Sortech Studio, a small independent outfit built by developer Tomasz Soroka with support from his family, released Heroes of Retribution on June 29, 2026 into Early Access. The game is a roguelike RPG set in a frozen, demon-infested wasteland where humanity has collapsed and fractured into rival factions.
Players take the role of a tank commander aligned with the Cleric faction, beginning with grounded objectives — keeping a lamppost burning to hold back demons, retrieving coal from a nearby mine — before the scope expands into a larger struggle for human survival. The opening missions serve as an on-ramp into systems that grow considerably more complex as runs progress.
Combat and progression are built around three interlocking layers. The tank itself can be upgraded with new shell types, launchers, and other hardware enhancements discovered during runs. Heroes scattered across the world can be recruited to form a party, each bringing active abilities and passive skills that can reshape how a run plays; some abilities unlock entirely different approaches to encounters. Relics function as a combinatorial layer on top of skills, with specific combinations producing amplified effects rather than simply stacking flat bonuses.
Faction relationships add a strategic dimension between fights. The world is divided among competing groups, and players choose which to ally with and which to antagonise as they progress. Those choices carry consequences that affect what resources, heroes, and paths remain available — making allegiance a meaningful variable across runs rather than a cosmetic one.

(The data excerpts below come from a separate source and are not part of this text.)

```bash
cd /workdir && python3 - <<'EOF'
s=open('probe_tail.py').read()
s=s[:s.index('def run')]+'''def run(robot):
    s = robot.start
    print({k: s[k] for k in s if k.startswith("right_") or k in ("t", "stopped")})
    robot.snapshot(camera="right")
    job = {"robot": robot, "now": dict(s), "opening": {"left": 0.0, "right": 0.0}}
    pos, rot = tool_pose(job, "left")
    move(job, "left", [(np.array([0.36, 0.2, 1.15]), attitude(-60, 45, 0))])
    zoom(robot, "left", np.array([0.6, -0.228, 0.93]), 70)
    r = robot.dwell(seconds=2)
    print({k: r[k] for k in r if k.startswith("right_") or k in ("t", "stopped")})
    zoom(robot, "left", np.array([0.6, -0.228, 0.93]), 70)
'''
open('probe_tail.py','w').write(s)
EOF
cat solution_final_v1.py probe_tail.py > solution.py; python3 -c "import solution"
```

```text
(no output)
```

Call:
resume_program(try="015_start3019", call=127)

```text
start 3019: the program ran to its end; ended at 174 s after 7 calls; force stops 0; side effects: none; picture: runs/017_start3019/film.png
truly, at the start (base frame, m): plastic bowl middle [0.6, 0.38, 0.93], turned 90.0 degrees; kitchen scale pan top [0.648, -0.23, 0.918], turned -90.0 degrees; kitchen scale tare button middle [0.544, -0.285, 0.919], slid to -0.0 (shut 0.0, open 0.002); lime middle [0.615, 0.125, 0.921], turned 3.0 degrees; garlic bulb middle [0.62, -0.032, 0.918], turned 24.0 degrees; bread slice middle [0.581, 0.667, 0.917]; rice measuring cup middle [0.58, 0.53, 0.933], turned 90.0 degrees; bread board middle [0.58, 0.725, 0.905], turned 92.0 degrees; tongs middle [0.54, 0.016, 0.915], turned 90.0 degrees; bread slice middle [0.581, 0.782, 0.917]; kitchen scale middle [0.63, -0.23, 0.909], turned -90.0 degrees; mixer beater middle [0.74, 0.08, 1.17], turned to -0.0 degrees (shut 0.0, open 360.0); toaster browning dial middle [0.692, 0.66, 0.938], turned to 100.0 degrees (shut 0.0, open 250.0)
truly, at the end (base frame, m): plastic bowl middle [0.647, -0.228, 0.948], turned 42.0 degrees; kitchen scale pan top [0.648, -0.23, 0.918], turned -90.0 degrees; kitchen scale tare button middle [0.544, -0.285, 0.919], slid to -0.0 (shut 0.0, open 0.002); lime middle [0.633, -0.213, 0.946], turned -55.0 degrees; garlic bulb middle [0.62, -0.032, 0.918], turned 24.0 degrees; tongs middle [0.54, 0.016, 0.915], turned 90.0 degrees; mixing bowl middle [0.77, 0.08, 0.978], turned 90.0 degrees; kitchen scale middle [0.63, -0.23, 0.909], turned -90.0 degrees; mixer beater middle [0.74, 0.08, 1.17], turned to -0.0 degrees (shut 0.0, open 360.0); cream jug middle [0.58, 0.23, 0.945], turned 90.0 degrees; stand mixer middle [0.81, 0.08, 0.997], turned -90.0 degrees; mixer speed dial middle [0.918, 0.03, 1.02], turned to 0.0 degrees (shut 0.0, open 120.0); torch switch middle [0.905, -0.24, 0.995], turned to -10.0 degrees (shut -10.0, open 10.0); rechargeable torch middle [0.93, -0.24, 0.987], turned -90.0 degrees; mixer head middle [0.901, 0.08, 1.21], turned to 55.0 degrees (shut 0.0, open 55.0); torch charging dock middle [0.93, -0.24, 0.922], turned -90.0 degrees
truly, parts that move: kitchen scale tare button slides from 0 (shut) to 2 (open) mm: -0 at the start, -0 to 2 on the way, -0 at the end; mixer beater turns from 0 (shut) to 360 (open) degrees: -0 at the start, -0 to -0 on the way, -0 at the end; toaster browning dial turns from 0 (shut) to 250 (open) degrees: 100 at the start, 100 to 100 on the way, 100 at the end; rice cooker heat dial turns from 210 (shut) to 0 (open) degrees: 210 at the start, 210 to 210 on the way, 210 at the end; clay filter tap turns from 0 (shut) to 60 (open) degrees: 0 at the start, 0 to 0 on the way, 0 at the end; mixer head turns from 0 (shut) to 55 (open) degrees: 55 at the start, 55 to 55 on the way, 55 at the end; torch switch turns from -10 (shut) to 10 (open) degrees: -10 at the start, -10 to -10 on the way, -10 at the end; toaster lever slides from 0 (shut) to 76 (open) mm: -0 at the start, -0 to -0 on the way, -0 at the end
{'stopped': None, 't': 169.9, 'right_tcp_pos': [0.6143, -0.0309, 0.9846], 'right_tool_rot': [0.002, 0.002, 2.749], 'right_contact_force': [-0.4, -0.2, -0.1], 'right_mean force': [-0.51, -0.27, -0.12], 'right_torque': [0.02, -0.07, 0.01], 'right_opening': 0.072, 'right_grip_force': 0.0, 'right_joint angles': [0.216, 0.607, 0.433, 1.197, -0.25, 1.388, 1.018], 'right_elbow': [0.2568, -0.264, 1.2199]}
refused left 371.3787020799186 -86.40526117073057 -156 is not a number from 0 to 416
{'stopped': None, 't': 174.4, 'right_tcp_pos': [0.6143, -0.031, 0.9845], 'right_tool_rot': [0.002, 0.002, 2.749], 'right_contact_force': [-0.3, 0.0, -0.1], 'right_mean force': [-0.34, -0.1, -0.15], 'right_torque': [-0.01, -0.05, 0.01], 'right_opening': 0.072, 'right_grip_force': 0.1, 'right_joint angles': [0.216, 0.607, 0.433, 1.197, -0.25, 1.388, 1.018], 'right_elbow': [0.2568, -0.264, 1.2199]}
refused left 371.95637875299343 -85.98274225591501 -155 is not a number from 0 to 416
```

The game launched into Early Access on June 29, 2026 with its main story complete but with acknowledged rough edges in quest polish and one scenario still being refined. Soroka has committed to expanding the game with additional quests and storylines during the Early Access period. Character options at launch are built around a pre-defined protagonist, with broader customisation planned as development continues. Recruitable heroes each carry level-gated skill trees, so party composition deepens incrementally rather than front-loading its complexity.